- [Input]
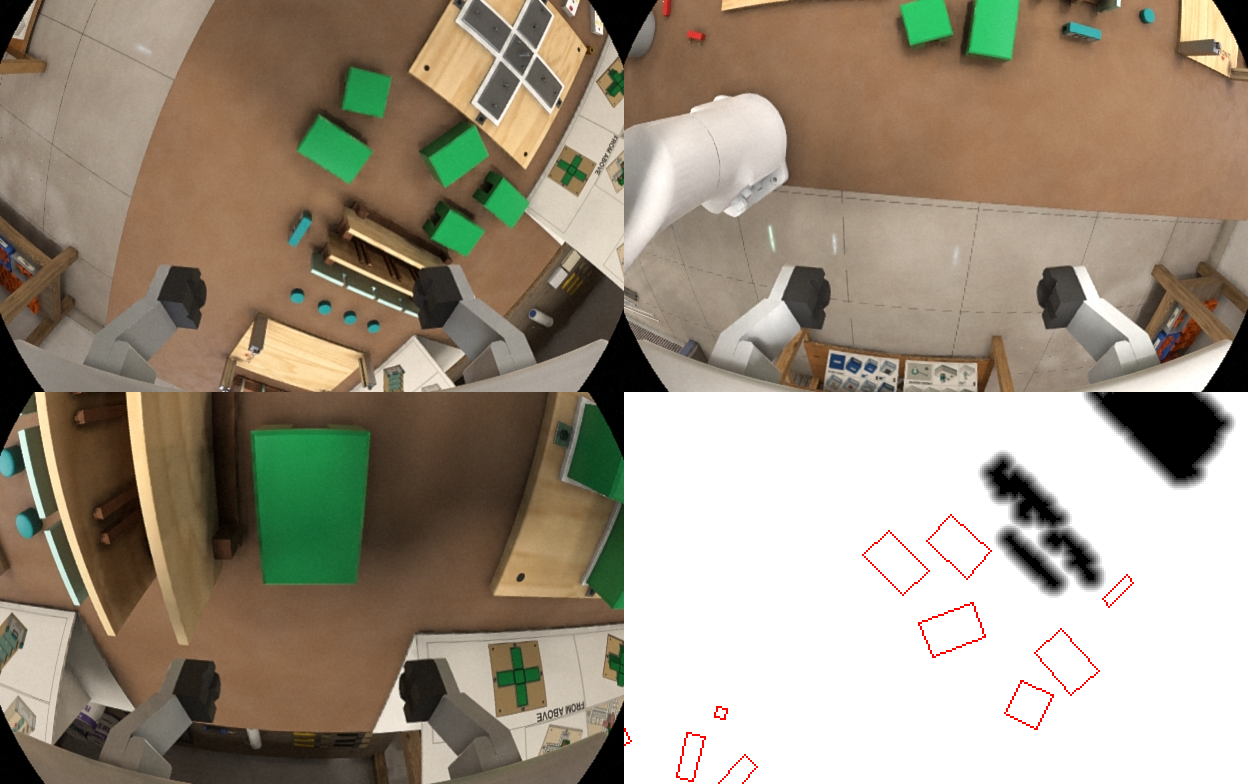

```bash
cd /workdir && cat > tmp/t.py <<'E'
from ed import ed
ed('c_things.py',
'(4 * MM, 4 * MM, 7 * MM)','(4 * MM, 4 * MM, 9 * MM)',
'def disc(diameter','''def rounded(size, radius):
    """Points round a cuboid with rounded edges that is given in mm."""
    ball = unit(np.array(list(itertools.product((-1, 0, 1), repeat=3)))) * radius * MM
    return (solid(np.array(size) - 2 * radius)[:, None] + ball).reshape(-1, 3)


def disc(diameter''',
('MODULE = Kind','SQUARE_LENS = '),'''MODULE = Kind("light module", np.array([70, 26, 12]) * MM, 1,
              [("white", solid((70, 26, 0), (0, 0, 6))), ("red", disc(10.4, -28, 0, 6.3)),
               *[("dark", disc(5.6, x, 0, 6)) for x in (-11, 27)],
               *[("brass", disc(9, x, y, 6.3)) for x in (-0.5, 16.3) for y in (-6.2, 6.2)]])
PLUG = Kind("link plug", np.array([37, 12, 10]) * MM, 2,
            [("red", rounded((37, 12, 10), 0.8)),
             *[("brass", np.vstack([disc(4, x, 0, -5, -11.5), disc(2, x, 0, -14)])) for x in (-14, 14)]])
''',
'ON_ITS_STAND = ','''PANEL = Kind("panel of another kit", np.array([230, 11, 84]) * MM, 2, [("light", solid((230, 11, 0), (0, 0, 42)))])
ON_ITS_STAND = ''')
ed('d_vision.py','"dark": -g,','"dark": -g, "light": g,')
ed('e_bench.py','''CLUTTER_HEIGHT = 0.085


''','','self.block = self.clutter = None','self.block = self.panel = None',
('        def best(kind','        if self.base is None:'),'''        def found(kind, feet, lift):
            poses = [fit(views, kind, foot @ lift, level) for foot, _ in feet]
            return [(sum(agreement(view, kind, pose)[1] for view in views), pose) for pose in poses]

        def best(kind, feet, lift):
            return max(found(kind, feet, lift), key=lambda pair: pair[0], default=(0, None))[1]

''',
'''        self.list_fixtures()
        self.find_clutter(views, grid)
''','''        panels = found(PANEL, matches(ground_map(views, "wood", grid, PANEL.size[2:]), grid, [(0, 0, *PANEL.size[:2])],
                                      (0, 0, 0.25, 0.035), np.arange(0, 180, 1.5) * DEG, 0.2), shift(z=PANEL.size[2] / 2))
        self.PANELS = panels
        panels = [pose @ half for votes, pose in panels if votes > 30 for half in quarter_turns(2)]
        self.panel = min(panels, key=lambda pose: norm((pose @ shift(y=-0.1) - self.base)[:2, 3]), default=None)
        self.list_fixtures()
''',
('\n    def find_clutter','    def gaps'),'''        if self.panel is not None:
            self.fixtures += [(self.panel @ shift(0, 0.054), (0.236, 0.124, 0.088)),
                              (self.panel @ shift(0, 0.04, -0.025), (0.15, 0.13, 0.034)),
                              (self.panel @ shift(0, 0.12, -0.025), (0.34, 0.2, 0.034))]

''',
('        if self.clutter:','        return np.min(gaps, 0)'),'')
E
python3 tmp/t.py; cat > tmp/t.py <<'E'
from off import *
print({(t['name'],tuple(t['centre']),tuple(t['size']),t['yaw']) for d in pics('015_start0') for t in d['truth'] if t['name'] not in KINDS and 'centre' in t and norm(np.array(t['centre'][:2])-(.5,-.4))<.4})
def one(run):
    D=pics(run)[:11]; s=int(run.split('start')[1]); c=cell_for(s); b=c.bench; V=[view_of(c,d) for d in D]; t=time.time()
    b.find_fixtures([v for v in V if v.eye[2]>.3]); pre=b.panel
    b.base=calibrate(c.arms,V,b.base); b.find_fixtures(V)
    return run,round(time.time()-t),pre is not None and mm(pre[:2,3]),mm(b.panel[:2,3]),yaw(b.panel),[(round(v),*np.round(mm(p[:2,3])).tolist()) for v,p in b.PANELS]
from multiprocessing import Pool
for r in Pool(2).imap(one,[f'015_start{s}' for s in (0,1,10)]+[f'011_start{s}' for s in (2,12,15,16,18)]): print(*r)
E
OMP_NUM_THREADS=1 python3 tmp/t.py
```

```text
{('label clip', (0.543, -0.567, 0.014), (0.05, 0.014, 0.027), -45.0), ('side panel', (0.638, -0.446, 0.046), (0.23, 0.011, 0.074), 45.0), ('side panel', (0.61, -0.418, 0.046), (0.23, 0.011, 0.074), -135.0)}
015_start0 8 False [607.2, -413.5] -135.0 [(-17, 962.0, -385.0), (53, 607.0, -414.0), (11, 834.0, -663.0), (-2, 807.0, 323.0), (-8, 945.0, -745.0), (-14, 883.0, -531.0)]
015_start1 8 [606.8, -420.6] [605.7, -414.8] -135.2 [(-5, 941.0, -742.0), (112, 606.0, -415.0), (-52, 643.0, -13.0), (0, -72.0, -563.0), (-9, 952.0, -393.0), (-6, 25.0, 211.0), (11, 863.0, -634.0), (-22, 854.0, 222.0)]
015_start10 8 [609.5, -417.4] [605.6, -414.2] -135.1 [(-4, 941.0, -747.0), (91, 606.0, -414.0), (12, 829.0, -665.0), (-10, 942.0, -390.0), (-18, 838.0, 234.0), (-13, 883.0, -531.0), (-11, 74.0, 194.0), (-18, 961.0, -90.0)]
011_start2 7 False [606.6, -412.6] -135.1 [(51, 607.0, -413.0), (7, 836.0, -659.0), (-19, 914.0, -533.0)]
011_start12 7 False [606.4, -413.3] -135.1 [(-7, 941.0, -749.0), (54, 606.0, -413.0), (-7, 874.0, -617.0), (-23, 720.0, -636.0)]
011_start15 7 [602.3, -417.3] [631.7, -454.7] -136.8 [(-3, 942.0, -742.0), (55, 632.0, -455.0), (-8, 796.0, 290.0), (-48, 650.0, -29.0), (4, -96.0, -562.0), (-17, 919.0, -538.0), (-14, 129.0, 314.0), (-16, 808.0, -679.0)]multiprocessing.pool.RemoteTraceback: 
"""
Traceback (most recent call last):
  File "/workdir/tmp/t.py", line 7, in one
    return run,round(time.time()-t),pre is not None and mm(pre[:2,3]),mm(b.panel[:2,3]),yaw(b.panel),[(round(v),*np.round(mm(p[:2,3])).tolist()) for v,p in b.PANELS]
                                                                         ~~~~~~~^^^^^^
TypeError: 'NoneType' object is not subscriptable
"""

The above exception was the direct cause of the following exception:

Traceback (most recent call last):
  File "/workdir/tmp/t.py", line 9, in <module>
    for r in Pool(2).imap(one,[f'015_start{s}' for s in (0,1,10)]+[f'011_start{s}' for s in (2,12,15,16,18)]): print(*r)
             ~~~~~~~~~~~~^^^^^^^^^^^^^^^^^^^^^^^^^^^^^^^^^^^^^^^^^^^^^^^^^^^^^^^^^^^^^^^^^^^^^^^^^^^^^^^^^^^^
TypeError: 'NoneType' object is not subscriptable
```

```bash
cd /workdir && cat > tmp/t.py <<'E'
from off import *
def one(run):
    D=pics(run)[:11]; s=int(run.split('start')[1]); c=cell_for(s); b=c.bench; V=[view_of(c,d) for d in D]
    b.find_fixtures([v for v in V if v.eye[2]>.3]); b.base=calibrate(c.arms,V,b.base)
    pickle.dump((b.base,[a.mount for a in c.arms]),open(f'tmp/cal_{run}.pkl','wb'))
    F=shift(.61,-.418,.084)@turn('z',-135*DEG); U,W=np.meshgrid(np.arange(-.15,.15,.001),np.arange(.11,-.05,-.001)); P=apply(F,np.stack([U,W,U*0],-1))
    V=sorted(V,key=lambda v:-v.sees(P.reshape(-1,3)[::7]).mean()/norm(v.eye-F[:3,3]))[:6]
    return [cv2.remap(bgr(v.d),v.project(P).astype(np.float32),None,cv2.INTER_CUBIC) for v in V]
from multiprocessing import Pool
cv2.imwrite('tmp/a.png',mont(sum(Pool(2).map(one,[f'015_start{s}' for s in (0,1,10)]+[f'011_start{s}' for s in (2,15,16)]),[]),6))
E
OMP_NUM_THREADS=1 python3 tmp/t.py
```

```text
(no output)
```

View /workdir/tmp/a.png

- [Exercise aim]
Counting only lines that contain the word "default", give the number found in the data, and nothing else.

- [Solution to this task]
2